OK, I need to think of a list of ten.  Excluding people who actually existed, which rules out the major characters of quite a lot of my books!   And, seeing as I can’t make decisions and would never manage to put them in order, this is going to have to be in alphabetical order.

  1. Gilbert Blythe from Anne of Green Gables. Gilbert seems to have made most of the other lists I’ve seen, as well!
  2. Rhett Butler from Gone With The Wind. OK, he’s very annoying, and I would probably get on much better with Ashley Wilkes, who usually had his head in the clouds and his nose in a book, but I love the way Rhett’s always there when he’s needed. There’s a lot to be said for that.
  3. Prince Caspian from The Chronicles of Narnia. Preferably as played by Ben Barnes in the film. So much nicer than Peter or Edmund!
  4. Guy Charlton from the Sadler’s Wells books. Everyone laughs at me for this!   OK, teenage Guy, in the Marjorie and Patience books, is a bit of a pain, but Guy as an adult, sorting out Nigel for bullying Jane, rescuing Jane when she gets lost on a Scottish mountain in New Year’s Eve, and then telling her that he quite understands that she’s putting her career before him (unlike Sebastian Scott, who gets in a huge strop when Veronica prioritises her career) … if I was doing this in order, Guy would definitely be at or near the top of the list. And everyone laughs at me for this.
  5. Mr Darcy from Pride and Prejudice. OK, another one who can be annoying, but he’s also there when he’s needed. He’s also a wonderful brother. Oh, and he owns Pemberley. Shame about the first name, though. OK, I know it was his mother’s maiden name, but what did Elizabeth call him in private? Fitz? Will?
  6. Angelo Ibanez from the Sadler’s Wells books.   The Sadler’s Wells books are very romantic!   And I need a Spaniard on the list 🙂 . Angelo, unlike his annoying friend Sebastian, is a perfect gentleman who is polite to everyone and never sarcastic … and he comes to Caroline’s rescue when her life seems to be a mess, and sweeps her off her feet into a new world of personal and professional success. My two favourite Sadler’s Wells girls are Mariella and Caroline, but I think Caroline edges it because I sympathise with her weight traumas!   Having been the fat kid, Caroline becomes beautiful and glamorous at the age of fifteen, when her puppy fat magically disappears. For years, I hoped that that would happen to me. It never did! But that all got bound up in my head with the idea of being swept off your feet with someone like Angelo, so I’ve always liked him. Even though he isn’t Guy.

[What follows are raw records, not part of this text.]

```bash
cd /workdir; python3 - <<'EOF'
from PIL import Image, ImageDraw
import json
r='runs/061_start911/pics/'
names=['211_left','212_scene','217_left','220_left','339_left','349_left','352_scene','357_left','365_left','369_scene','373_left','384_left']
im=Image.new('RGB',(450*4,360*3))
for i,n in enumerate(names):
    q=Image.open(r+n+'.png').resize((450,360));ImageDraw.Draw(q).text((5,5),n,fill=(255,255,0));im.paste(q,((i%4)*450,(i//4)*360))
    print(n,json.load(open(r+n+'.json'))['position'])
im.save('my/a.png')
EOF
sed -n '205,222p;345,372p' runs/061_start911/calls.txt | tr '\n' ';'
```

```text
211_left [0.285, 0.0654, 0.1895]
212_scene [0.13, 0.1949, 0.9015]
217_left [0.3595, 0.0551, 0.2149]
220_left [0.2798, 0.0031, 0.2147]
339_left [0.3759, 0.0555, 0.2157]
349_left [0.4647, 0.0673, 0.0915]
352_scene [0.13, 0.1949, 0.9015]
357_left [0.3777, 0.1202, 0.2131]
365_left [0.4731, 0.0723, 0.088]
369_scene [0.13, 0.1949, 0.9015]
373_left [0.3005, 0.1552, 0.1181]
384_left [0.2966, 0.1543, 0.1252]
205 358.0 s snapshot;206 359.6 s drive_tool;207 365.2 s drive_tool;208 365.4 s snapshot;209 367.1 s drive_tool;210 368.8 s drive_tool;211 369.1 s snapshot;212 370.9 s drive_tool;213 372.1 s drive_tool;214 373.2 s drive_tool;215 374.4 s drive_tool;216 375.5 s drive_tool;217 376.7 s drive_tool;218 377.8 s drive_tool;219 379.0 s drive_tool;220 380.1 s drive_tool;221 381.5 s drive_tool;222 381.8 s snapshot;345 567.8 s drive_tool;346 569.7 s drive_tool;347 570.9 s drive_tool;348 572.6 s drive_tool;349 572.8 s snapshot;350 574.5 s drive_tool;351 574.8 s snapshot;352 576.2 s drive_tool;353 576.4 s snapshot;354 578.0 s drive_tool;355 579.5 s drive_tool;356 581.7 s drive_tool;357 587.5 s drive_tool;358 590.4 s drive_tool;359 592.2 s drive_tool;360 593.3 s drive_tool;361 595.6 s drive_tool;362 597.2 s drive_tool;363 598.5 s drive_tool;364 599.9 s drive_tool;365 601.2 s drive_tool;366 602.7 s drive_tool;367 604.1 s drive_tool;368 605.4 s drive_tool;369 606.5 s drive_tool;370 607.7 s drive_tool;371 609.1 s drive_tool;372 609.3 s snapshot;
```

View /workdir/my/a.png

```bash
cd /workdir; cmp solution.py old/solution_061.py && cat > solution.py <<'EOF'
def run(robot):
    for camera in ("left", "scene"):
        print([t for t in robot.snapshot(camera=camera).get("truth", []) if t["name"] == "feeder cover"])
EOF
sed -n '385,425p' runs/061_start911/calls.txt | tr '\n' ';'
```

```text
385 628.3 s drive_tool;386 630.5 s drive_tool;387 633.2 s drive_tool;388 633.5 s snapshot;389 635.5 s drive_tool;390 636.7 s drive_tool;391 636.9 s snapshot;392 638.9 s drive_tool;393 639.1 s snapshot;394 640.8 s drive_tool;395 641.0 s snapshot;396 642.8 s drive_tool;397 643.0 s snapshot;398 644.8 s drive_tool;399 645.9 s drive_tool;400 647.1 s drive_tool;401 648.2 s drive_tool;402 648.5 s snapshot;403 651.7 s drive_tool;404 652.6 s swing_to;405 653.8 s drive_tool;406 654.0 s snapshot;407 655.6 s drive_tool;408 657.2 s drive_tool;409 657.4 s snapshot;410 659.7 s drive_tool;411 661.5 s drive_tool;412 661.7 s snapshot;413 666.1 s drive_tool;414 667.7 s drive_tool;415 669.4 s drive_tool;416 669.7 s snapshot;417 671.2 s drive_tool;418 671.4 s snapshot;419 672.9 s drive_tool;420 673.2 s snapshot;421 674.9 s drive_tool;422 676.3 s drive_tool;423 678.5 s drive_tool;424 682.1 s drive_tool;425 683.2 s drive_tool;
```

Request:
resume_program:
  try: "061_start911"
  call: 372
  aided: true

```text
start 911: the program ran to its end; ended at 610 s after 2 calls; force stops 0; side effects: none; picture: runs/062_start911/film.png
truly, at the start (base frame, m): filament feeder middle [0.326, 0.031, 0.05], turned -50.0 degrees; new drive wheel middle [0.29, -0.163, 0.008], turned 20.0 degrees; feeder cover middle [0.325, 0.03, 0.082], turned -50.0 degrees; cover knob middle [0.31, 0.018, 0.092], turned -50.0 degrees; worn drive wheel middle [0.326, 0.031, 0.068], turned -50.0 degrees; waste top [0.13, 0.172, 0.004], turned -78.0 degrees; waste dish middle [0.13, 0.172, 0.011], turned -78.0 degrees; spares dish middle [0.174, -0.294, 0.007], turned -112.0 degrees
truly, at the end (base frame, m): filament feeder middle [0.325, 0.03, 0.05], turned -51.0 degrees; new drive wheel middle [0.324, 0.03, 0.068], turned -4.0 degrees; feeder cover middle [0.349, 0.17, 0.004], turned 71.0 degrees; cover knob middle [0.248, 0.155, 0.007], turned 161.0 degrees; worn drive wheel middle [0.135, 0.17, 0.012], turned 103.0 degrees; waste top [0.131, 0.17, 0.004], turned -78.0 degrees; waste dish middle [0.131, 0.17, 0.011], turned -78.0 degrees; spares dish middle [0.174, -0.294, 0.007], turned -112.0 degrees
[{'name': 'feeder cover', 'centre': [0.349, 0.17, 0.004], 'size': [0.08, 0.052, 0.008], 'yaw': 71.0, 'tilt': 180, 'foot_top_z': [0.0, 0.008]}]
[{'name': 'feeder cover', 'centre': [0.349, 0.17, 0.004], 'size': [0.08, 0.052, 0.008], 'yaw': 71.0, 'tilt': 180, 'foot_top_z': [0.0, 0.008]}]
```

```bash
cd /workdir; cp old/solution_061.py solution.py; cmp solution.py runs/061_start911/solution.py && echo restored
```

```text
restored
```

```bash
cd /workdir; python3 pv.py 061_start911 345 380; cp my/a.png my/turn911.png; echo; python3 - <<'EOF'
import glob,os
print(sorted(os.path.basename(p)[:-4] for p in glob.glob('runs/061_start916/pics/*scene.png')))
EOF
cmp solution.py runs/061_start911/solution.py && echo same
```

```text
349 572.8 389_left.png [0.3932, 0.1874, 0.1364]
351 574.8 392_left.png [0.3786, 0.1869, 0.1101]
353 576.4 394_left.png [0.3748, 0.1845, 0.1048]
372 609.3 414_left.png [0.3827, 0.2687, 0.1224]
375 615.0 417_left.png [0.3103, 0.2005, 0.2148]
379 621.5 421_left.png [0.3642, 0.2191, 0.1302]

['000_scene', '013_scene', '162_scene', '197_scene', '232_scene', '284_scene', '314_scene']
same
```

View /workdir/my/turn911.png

  7. Count Sergei Nikolayevitch Kirov from the Kirov saga. This is the first Count Sergei, who dies in the first book, not his half-brother, who dies in the second book!   Well, I’ve got to have a Russian in here somewhere, haven’t I?! This is a really melancholy Russian story – Sergei is in love with Anna, his sisters’ English governess, and asks her to marry him. He adores her, and he’s so sweet, but she turns him down. He then finds out that she’s actually in love with his father. His stepmother conveniently dies, and Anna and the father live happily ever after, but poor Sergei is killed in the Napoleonic Wars. It’s very sad 😦 .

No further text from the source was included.